A six-platform approach was the initially mooted idea, which was then scaled down to four owing to cost concerns - allowing for up to 15 NPR and HS2 trains per hour.

But the cancellation of HS2 means that capacity issues, which could have presented a problem for the below-ground station given the timetabling synchronisation needed with London Euston, now need no longer apply. And the originally costed proposal of just over £7bn could be less if new plans are moderated. However, Burnham is in no mood for this to happen. He has, for a long time, said that the capacity for Manchester Piccadilly’s new station should HS2 Phase 2 ever be resurrected. This would presumably also mean increasing capacity for any new line built between Manchester and Bradford. In the end, to fully realise the Manchester-Liverpool rail line and the further ambitions of Northern Powerhouse rail, it will come down to cost.

But for TfN’s Oldham, it’s important that it is also the right scheme, one that finally realises the potential of the region.

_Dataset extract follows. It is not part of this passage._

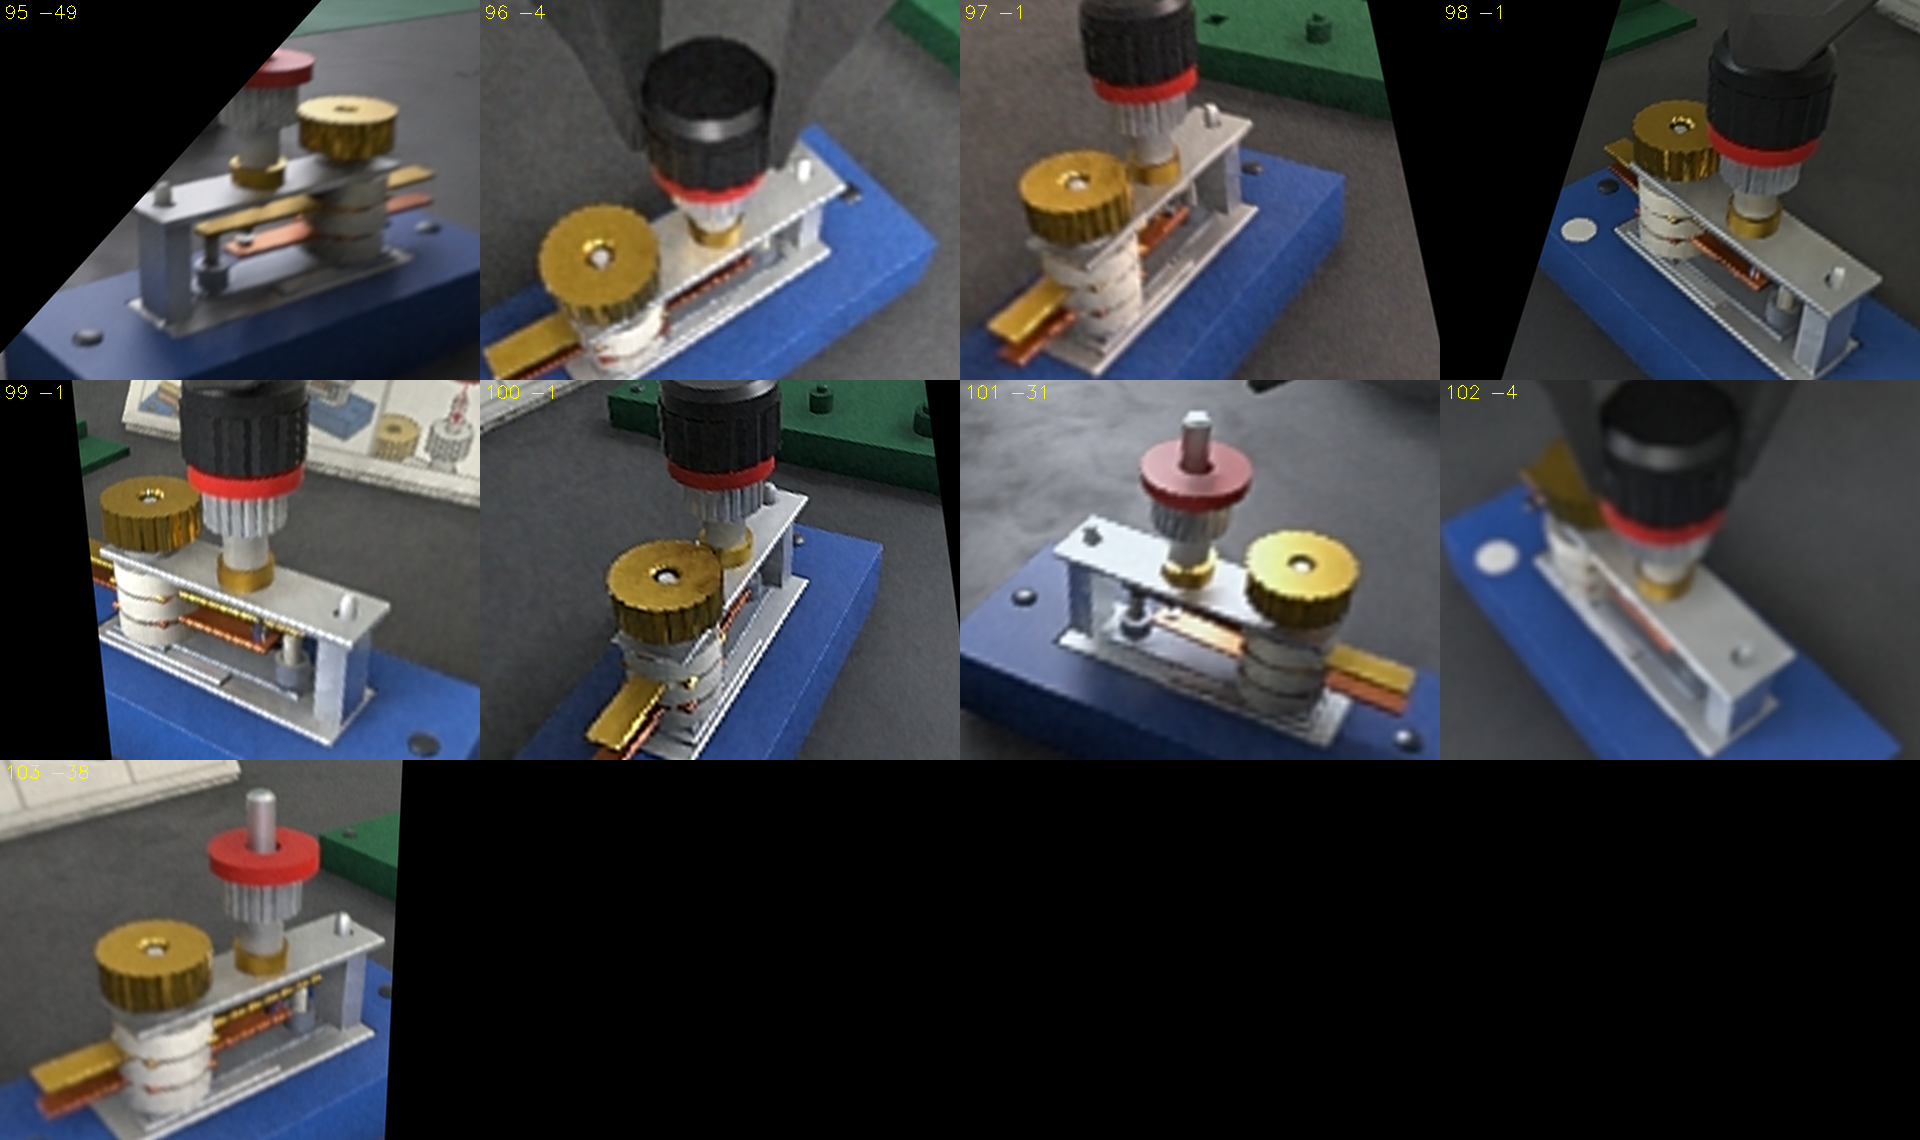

“The answer must be the right answer, and not an answer that relates to a timeline or to a budget. Of course, we all must work to budgets, we must get best value. But it’s too important to get wrong. “We have to strike that balance between getting things right and having the optimum scheme, making sure we have something that works well for Manchester, Liverpool, Warrington, Cheshire, but also the rest of the rail network.”

Chris Pike believes that the right solution should involve high-speed rail, but one that truly delivers to an ever-growing region.

“If connectivity is to be realised, we must look at the scale of high-speed options. There is an exponential relationship between speed and cost. The faster you go, the more expensive it’s going to be, and there is an argument to say do you need to run it 360kph [225mph, the estimated speed of HS2]?“Because if you dial that back and you look at the specification that you’re using, there are potentially some significant cost savings to be made.”

With the correct specification, it could improve speed, capacity, and connectivity. According to Spruce, some part of the issue with cost is down to how it is communicated. “We need to explain projects to the public in terms of outcomes, like cleaner air and better transport links between cities, instead of measuring everything in terms of cost.”

Nobody wants to see this project fail and the chance to create the building blocks for a truly connected North are now starting to take shape. If the region and government is going to realise this dream, then they will have to do something they haven’t done very well over the past few years - work together.